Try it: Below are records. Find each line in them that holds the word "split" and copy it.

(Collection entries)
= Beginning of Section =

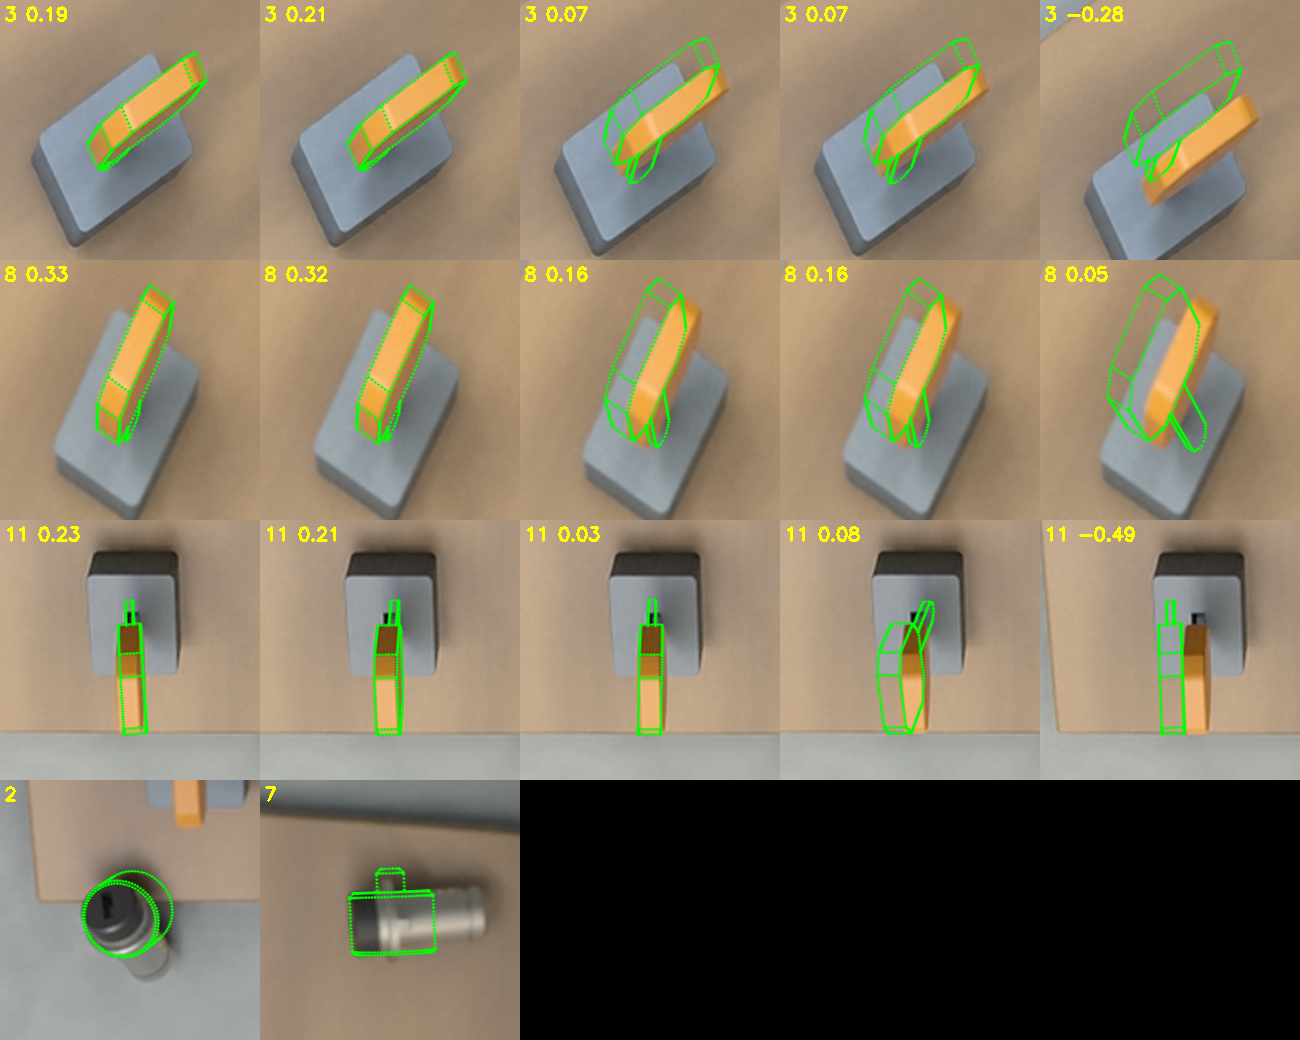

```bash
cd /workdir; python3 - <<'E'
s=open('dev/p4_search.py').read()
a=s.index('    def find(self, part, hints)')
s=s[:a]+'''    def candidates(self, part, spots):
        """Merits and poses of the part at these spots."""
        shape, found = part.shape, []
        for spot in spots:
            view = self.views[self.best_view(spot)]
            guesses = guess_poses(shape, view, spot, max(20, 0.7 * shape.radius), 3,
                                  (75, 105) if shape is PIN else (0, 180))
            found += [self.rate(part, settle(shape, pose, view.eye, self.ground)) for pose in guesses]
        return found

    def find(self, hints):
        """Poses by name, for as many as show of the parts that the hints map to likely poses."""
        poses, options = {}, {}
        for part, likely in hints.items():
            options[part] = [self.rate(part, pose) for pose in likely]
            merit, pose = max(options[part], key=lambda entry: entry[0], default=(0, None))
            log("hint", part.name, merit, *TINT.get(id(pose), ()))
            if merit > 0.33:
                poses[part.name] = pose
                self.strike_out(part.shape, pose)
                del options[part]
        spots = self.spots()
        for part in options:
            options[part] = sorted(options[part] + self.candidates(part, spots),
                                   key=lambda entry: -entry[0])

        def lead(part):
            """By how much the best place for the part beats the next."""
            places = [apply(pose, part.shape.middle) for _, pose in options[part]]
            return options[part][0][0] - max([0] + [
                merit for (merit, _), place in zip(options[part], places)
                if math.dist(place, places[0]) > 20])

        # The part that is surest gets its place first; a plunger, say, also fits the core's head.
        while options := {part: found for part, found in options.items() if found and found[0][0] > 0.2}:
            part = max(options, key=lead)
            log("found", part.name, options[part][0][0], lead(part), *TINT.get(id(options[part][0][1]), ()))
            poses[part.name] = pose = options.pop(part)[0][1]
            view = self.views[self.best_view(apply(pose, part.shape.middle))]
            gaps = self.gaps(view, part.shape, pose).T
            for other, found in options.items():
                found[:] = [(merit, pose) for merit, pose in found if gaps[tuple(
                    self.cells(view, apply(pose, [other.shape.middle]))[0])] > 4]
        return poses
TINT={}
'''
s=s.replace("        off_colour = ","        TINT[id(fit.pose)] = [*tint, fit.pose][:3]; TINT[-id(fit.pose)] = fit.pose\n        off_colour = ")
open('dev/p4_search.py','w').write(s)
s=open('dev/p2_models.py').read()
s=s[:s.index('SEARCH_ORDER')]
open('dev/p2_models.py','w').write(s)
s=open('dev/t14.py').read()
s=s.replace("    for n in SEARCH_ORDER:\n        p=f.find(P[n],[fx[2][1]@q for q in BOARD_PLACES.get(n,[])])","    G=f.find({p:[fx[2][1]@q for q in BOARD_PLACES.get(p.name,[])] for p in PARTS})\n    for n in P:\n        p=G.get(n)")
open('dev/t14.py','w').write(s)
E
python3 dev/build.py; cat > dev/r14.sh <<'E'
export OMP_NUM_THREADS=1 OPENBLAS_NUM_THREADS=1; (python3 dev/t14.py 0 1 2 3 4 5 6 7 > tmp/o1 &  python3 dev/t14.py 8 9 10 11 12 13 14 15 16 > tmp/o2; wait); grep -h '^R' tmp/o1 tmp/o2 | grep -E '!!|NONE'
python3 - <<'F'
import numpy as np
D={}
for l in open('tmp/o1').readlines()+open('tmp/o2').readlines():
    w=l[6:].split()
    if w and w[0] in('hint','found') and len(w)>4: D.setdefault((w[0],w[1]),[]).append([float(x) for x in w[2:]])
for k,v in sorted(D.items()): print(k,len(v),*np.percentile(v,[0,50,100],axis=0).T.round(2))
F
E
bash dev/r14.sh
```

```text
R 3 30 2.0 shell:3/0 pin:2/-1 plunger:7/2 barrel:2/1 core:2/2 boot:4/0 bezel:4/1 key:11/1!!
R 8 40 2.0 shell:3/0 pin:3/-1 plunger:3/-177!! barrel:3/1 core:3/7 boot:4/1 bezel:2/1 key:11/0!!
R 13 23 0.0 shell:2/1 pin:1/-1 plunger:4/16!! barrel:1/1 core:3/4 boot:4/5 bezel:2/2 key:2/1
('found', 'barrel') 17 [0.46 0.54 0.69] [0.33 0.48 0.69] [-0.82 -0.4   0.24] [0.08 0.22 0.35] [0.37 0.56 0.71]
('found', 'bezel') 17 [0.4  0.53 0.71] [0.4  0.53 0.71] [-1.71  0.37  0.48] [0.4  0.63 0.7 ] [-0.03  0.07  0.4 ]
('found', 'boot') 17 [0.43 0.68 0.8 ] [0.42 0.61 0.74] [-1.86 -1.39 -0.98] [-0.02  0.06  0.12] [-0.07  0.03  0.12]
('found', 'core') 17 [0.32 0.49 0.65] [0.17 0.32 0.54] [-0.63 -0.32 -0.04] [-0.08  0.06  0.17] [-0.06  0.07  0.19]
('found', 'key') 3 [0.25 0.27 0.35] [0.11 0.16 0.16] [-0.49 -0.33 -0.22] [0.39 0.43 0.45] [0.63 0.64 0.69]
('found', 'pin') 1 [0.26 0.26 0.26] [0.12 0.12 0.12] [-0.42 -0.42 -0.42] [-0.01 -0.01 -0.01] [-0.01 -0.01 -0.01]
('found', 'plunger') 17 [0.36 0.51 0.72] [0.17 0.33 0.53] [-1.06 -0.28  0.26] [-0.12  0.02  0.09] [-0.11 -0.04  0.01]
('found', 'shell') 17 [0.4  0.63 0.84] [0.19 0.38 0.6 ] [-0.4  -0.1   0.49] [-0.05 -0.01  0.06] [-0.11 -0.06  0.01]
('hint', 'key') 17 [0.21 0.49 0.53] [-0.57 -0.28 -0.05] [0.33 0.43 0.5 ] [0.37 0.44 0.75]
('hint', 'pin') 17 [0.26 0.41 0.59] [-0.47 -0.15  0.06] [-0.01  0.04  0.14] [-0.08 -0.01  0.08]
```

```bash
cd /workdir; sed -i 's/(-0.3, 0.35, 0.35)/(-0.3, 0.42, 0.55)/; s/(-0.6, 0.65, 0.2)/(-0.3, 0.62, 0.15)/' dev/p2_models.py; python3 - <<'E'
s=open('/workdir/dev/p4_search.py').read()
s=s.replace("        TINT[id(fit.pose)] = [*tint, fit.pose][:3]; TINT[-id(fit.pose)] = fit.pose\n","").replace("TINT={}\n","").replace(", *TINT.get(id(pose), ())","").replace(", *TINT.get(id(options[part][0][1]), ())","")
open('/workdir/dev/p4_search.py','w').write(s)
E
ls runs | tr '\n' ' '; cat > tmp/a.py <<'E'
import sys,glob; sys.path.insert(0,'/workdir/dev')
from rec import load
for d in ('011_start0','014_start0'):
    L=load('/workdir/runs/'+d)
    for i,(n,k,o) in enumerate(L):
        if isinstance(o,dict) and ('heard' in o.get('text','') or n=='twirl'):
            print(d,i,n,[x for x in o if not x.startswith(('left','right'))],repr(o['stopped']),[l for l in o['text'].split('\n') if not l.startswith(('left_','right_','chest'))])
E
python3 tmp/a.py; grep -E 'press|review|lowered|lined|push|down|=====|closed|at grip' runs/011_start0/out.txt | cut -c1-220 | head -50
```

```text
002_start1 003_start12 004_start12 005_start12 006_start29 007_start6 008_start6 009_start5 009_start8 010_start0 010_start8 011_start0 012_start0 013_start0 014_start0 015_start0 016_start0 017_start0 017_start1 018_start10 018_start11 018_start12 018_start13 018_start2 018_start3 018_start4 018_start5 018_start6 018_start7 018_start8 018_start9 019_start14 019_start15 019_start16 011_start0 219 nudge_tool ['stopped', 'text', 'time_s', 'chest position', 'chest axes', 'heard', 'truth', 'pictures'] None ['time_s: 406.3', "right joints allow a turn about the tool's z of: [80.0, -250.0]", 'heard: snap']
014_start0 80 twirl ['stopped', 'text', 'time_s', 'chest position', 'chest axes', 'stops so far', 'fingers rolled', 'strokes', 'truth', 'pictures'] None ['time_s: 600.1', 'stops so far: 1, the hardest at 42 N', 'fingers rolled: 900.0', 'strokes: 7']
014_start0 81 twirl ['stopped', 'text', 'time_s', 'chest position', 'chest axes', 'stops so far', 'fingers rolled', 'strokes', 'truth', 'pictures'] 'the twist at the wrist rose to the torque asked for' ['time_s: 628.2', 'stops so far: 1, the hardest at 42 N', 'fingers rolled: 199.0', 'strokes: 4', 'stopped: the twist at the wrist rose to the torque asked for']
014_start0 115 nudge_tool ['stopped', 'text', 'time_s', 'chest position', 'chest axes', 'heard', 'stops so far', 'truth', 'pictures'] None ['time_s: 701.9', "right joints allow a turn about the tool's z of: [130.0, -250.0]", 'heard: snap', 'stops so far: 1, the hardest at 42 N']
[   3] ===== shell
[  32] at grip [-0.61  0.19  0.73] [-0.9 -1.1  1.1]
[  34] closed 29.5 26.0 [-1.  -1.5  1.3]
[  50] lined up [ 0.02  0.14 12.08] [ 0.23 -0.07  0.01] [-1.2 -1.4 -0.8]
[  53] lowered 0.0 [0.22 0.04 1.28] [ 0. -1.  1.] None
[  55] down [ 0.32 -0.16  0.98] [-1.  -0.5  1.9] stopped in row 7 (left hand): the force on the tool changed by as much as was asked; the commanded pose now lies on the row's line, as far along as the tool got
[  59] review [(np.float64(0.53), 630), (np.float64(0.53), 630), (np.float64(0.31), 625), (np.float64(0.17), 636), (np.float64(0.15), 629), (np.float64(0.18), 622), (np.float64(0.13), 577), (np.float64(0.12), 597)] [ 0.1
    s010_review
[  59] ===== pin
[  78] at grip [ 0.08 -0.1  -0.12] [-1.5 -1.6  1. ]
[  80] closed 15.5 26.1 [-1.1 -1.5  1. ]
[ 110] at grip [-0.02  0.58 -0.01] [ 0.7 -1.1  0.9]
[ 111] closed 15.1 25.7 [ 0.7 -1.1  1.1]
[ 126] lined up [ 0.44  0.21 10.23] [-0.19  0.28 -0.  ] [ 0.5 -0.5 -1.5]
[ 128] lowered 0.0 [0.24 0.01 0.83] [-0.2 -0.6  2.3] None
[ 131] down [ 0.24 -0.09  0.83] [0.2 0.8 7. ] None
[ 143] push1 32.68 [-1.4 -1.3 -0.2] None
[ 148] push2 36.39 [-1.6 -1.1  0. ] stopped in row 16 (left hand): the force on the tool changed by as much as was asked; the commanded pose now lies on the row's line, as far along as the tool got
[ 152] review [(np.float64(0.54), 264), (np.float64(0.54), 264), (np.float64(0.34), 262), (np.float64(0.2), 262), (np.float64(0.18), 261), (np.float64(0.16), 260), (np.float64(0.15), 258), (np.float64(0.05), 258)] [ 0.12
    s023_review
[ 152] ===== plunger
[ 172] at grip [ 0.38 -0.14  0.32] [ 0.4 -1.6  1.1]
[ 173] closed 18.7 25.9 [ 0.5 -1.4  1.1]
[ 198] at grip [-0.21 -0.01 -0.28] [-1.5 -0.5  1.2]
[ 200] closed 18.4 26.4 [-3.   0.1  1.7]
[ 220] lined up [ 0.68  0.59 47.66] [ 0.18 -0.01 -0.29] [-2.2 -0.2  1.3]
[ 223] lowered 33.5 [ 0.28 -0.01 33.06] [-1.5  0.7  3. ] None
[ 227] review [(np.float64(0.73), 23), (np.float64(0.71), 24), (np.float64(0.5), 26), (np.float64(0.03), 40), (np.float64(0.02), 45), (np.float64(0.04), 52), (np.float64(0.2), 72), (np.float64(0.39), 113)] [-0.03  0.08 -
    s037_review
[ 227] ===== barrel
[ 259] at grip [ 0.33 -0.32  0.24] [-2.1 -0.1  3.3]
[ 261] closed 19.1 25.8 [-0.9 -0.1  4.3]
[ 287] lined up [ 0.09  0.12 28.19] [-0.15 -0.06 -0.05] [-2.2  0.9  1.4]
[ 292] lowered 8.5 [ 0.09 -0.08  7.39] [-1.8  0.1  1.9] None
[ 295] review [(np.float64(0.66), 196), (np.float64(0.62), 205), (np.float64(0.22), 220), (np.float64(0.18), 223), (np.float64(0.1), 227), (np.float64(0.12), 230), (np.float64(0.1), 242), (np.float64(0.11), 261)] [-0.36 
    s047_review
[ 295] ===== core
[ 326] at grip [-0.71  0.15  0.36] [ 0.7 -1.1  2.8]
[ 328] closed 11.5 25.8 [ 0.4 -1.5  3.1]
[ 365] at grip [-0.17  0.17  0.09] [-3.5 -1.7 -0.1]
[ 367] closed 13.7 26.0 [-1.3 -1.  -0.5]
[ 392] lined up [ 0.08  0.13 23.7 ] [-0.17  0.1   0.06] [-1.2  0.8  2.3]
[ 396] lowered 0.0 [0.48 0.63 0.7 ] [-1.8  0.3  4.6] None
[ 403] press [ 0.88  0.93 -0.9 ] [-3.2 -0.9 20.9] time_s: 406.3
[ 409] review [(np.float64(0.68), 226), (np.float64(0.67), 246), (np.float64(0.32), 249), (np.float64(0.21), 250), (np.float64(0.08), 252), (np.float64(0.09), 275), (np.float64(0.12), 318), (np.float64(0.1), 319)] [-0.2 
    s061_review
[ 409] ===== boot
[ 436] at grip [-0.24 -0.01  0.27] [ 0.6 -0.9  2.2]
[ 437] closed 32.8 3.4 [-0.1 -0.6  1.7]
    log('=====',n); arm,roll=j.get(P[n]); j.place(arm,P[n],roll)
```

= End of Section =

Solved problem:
    w=l[6:].split()
            print(d,i,n,[x for x in o if not x.startswith(('left','right'))],repr(o['stopped']),[l for l in o['text'].split('\n') if not l.startswith(('left_','right_','chest'))])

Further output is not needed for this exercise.